The set pieces are good, and Cooke doesn't hit us over the head with the details to sell the book. If every chair is an Ames chair, then so what, most of us weren't buying funiture in the 1950's. This is a stylized look at 1962, not a literal look. Cooke's storyboard ability to make us understand the action works particularly well at the finale, when another artist might have botched getting us through the chase sequence. the action is clear and storytelling solid, something that has to happen for us to "buy" the ending.

I find the decision to drop the panel borders through the entire book interesting, just as i was reading some of Bryan Hitch's FF issues, where he does the same thing.
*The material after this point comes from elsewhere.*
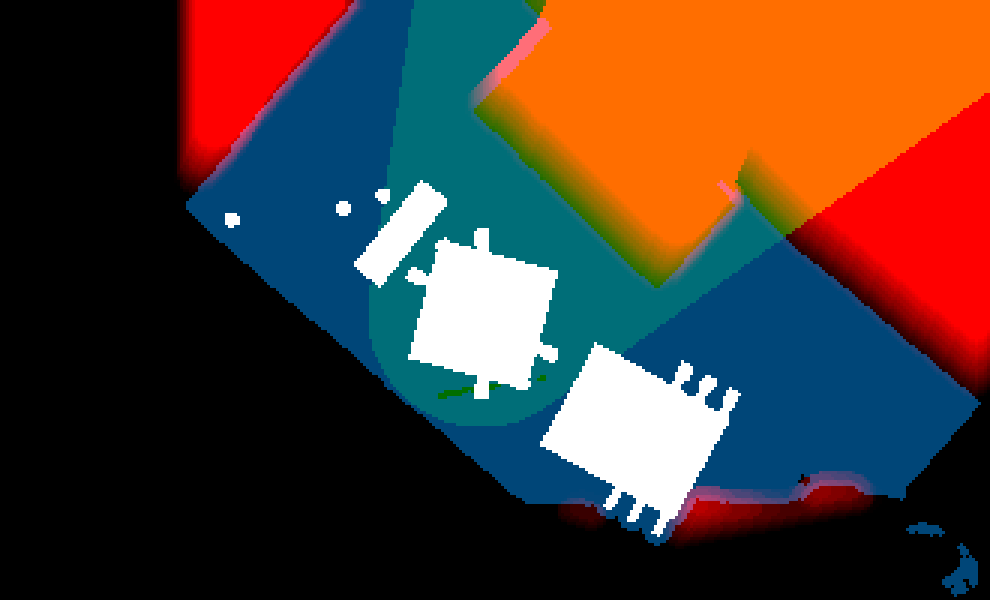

As a formalist gesture, I'm not sure that bleeding every panel out into a loose gutter works, just as i'm not sure that you need to heavily border each panel as well. Scott McCloud must be licking his chops to put together another first person essay on the merits of borderless comics. There are moments where I want the eye to not be able to flow into the negative space between the panel, even with how careful Cooke has been with creating a lack of bad tangents through out the entire book. I think that I would want to limit the movement with the borders and bleed off others. (The short subway scene inthe book reminded me of Eisner's subway into to an old Spirit story, with the panel's being jostled back and forth like an out of control "E" train. The openness of the layouts always bothered me, as I was always terribly conscious of the ceiling, the closeness of the wall, the limits of my vision on a subway car. Anytime i draw a subway, i show the ceiling.)

Is it perfect? No. Does Cooke's version of The Hunter kick some butt? yeah, its a solid read. In trying to hit the ball out of the park, however, I think that it falls a little short, but its a hell of a lot of work, and i'll be right there to pick up the next one next year when they release it. For now, it goes on the shelf next to Steranko's Chandler and my Black Lizard crime reissues of The Thin Man and The Long Goodbye.